Ebizo is on cruise control for much of the night, especially in some of the less inspired fight scenes. He tends to mistake posing for acting. Much was made of his lightning shifts from character to character (he played six roles) and costume to costume, but not all was technically accomplished – someone needs to have an emperor’s-new-clothes talk with him about the early swordfight where he plays both sides at once, where the switches back and forth were far too obvious. It became tiresome after a while.
He did a very good job, however, in the dramatic scene in one of his roles where he kills his wife, the proprietress, in a tragic misunderstanding. Partly because her character was so well drawn, the scene was intense and effective (offsetting the dubious device that saw his murdered and mutilated body come back to life thanks to a magic amulet). As he weeps bitterly and cradles her dying body in his arms, it was hard not to think about the actor’s own wife, a well known TV announcer, who was lost to cancer less than a month ago. Whether or not that was a factor, it was the one time where he seemed to be feeling the lines rather than proclaiming them. That’s the Ebizo I’d like to see more of. He also performed energetically as the villain in the final showdown, though in the end it was little more than a simple stage picture.

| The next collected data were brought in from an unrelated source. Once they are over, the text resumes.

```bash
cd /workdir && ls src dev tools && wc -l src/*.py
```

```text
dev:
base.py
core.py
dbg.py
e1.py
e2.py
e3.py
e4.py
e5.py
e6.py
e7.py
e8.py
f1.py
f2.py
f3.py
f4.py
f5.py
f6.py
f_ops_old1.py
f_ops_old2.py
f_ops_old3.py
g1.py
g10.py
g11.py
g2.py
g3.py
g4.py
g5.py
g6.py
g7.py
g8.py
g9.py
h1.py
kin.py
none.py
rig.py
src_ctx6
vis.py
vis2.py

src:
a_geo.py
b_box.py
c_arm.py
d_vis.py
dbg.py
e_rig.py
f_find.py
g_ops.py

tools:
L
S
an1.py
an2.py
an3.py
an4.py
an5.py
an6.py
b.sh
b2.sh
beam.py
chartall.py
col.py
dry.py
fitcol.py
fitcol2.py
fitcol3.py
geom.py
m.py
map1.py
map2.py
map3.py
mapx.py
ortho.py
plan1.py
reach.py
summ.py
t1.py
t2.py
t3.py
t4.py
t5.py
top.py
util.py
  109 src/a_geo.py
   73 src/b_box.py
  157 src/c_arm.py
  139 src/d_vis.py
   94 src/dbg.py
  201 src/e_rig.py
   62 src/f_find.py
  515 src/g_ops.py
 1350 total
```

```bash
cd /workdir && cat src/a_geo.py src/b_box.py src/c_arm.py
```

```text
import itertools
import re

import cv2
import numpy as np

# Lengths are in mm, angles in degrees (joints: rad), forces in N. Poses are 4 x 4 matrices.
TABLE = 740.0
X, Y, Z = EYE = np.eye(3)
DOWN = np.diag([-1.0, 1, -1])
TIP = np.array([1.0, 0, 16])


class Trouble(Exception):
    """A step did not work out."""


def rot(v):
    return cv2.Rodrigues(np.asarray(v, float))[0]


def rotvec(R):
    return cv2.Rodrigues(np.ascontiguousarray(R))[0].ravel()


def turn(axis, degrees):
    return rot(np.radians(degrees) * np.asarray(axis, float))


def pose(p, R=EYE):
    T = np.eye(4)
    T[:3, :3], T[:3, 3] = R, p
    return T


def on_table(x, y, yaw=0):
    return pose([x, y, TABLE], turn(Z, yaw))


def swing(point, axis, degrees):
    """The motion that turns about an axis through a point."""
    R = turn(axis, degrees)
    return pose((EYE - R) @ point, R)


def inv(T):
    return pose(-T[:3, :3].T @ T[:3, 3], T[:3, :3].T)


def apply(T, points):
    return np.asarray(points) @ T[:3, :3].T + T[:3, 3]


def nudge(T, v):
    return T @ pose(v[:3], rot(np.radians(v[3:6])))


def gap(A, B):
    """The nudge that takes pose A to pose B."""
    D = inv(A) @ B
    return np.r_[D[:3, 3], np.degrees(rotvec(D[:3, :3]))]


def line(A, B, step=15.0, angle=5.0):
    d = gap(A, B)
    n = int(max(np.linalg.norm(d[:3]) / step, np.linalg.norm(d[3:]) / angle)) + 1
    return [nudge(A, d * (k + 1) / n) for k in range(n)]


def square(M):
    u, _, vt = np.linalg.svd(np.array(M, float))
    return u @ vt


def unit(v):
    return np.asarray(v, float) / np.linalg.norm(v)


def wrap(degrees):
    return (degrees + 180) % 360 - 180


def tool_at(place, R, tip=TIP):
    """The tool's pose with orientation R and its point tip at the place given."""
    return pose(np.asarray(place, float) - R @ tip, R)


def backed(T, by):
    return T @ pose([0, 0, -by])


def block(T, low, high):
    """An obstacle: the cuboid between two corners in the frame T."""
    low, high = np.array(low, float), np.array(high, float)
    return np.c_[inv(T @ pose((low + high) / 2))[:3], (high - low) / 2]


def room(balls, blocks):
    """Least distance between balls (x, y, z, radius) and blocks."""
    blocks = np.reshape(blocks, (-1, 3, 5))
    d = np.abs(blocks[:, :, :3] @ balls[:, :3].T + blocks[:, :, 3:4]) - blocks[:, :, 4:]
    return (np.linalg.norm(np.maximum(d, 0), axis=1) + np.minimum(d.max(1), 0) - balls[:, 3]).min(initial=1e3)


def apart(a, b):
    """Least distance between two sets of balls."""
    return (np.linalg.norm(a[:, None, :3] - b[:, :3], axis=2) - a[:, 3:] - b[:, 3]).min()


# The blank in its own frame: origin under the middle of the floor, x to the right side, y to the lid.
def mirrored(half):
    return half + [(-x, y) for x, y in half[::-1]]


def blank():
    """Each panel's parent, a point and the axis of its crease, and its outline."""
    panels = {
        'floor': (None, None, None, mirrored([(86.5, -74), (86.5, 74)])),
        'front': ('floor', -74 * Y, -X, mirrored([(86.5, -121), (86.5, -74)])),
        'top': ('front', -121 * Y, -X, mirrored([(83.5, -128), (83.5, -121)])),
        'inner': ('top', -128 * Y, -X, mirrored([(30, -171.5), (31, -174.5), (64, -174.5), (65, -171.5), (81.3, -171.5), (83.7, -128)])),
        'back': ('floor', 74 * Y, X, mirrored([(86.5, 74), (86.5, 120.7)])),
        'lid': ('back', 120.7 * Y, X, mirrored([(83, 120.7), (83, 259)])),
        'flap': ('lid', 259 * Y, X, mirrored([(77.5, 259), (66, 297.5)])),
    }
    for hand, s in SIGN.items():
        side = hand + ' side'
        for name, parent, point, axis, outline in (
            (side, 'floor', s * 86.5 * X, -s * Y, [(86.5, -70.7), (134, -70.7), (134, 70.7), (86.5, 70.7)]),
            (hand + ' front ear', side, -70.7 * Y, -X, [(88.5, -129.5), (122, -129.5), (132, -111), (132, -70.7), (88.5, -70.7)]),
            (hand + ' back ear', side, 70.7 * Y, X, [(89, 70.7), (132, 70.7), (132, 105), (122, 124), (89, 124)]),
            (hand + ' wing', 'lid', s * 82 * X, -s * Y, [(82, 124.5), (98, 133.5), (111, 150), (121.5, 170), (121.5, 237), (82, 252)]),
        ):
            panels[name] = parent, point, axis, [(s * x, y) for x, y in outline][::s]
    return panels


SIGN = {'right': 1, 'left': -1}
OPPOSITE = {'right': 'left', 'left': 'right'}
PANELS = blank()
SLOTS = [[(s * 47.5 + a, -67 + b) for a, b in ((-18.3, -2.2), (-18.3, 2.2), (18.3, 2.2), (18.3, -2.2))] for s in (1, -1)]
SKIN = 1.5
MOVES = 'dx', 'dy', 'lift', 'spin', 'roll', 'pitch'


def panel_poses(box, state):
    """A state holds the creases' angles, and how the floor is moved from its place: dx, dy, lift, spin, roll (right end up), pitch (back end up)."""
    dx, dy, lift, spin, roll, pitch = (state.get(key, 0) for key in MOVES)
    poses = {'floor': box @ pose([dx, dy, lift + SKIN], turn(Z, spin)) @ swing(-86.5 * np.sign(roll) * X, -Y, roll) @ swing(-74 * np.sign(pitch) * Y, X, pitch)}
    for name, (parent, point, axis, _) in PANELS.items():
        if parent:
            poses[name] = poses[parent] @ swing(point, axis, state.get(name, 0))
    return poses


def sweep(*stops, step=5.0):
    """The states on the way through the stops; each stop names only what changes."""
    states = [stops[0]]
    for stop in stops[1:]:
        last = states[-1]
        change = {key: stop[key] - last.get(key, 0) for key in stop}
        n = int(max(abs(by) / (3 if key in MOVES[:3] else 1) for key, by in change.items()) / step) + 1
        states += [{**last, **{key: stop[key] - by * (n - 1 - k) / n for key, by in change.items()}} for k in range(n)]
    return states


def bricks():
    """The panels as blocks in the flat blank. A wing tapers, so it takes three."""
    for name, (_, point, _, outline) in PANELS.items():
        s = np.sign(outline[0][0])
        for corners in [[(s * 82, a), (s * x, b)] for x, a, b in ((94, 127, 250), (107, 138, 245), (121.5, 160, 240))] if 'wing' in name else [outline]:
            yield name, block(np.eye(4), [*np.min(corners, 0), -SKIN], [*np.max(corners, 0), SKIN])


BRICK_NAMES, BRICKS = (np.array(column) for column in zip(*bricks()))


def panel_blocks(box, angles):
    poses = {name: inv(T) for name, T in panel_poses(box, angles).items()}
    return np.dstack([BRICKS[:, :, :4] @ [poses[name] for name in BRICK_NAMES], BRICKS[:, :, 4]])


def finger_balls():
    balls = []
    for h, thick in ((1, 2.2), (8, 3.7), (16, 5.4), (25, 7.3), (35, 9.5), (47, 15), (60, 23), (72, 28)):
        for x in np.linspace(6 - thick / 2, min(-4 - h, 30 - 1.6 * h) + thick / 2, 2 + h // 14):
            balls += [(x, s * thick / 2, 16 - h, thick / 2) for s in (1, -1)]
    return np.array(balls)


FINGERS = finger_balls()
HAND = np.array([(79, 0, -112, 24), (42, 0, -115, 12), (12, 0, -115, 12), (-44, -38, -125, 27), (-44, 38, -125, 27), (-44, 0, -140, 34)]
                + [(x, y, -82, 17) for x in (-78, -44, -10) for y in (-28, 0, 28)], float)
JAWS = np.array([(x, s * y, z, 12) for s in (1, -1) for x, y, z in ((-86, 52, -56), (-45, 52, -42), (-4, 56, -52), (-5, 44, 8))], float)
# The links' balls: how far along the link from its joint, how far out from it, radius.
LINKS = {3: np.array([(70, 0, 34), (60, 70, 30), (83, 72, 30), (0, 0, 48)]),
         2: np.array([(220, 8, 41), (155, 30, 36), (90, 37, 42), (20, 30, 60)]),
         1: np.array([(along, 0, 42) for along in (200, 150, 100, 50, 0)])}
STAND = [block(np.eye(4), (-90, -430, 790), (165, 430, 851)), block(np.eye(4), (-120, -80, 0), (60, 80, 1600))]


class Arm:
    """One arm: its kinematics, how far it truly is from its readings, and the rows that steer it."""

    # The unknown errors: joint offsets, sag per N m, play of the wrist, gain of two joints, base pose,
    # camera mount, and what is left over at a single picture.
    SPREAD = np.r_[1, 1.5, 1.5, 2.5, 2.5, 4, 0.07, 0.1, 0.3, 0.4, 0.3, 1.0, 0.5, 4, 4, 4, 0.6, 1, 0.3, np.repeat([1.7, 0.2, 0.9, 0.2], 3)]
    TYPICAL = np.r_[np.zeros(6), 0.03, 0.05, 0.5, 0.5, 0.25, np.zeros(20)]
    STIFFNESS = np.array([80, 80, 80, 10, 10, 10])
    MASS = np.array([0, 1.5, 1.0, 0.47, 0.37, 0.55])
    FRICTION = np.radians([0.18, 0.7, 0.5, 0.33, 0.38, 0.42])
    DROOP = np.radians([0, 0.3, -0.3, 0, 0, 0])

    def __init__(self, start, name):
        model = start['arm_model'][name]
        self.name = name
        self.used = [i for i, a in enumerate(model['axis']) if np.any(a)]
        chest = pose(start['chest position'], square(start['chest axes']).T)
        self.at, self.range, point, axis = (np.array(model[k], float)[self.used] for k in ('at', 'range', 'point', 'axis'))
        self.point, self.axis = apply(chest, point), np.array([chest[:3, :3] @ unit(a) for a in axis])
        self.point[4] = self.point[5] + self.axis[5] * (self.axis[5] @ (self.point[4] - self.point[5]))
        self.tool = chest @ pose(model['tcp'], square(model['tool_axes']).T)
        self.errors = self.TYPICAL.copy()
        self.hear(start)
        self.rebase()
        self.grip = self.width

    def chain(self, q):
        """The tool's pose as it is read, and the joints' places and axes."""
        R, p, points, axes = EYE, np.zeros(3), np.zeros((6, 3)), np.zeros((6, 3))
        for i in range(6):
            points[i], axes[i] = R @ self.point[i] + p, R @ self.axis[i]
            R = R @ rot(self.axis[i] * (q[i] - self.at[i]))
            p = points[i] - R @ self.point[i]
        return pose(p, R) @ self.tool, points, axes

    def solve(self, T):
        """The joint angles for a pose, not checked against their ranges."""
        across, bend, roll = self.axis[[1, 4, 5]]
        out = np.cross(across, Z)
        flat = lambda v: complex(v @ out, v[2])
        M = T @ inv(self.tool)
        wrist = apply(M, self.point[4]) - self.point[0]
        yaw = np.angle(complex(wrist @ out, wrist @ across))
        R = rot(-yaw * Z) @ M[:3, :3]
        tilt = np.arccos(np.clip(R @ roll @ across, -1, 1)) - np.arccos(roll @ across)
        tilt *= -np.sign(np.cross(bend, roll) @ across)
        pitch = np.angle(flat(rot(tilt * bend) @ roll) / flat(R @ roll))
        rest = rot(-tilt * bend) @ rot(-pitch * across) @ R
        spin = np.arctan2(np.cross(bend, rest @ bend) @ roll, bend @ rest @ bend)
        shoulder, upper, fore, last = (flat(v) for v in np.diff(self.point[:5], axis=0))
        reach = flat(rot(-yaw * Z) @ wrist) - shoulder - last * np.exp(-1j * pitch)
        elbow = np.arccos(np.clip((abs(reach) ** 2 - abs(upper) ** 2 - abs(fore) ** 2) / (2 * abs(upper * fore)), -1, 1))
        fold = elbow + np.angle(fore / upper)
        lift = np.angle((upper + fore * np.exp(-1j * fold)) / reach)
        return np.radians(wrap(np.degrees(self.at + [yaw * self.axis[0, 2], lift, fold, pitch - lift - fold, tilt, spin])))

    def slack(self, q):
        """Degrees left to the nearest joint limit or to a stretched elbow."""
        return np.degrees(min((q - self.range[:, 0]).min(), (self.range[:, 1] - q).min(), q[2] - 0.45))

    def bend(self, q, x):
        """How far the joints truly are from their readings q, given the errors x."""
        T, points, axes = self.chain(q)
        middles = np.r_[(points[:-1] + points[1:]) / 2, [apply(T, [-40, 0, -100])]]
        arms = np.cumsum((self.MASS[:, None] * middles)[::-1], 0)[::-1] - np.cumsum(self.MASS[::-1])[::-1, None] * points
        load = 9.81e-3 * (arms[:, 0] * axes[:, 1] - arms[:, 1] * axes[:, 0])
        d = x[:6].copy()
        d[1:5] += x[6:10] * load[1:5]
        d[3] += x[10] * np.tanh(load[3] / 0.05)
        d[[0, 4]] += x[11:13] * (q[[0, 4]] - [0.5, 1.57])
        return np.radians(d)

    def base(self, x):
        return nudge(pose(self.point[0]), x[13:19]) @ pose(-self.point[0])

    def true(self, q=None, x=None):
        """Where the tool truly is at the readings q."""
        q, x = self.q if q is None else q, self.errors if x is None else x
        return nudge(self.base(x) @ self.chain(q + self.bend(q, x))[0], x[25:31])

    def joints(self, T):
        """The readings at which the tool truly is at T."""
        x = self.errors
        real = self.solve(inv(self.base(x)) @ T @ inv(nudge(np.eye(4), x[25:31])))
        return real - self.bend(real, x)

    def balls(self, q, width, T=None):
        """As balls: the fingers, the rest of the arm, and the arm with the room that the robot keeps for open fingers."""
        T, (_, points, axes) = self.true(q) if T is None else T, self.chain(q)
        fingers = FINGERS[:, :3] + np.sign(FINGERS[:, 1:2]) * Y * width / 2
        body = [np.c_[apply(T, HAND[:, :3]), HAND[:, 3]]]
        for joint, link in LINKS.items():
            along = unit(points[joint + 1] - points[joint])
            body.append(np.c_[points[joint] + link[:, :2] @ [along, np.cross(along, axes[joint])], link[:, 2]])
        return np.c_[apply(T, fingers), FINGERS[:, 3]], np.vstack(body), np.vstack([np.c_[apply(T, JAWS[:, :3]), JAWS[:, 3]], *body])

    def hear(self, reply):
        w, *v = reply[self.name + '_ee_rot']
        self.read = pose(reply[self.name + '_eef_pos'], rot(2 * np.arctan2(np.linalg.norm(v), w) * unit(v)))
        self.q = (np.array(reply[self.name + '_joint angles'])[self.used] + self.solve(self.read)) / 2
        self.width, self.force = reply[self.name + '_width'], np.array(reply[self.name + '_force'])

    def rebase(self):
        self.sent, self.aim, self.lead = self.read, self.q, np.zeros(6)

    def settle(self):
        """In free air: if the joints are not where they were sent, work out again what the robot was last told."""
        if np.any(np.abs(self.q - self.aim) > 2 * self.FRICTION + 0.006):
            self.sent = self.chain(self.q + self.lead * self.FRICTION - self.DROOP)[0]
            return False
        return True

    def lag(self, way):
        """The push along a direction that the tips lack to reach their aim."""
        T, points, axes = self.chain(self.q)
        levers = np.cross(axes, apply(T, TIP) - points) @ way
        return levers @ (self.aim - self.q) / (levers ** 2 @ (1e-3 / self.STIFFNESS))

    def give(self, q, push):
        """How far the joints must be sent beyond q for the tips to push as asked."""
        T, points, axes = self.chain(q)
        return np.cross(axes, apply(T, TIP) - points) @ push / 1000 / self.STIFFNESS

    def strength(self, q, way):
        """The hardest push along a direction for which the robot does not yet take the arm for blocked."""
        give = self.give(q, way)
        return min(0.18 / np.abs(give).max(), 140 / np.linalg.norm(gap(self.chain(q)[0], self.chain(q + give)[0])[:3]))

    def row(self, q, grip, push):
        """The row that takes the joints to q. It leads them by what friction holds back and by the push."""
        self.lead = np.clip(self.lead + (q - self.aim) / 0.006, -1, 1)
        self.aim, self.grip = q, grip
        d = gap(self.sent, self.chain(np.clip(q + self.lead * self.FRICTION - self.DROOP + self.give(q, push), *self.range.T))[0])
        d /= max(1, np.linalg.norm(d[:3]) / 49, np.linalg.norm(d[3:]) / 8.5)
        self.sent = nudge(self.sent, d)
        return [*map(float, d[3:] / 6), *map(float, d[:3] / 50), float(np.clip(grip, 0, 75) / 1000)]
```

Ebizo’s four-year son made a memorable debut. He entered from the hanamichi in a fox suit and had to walk along its full length all on its own with the audience staring at him on each side as the rest of the cast waited on stage. He was then hoisted with his father into the air, over the audience’s heads and up to the fourth floor, which could not have been easy for a kid that age (he’s the youngest to have ever performed a flying stunt). He did it all with aplomb to the delight of the audience, waving back at them as he passed by and beyond the balcony in a forgivable break from character. Stage debuts can be at any age, but I imagine they hastened it for Ebizo’s son in hopes that his mother could see him, which sadly didn’t happen.
The show offers plenty of spectacle – a boat that is rowed across stage, a collapsing temple, bursts of flames, a revolving stage, falling cherry blossoms (three times, including twice on the audience), flying gods, an exploding fountain of coins, impressive gymnastics, rapid costume and role changes, large-scale cast and sets – but not much heart to go with it. Some of the antics, like the hopping tengu demons (in terrible costumes) and eerie lighting effects during the god’s appearance, smelled of desperation. Staging effects shouldn’t be used as a substitute for plausible characters and a good story. There were some nice bits of humor, like the hamburger that pops out at one point (“I would have preferred a shrimp (ebi) burger” – a reference to Ebizo). So all was not lost. Still, while there’s no knowing the details of the original drama (Kabuki scripts from those days don’t exist), it was clearly rewritten from a 21st-century sensibility, such as the gay role and the notion that Daemon wants to take over the whole of Japan, an idea inspired more by Hollywood than Kabuki. A lazy and unsatisfactory show.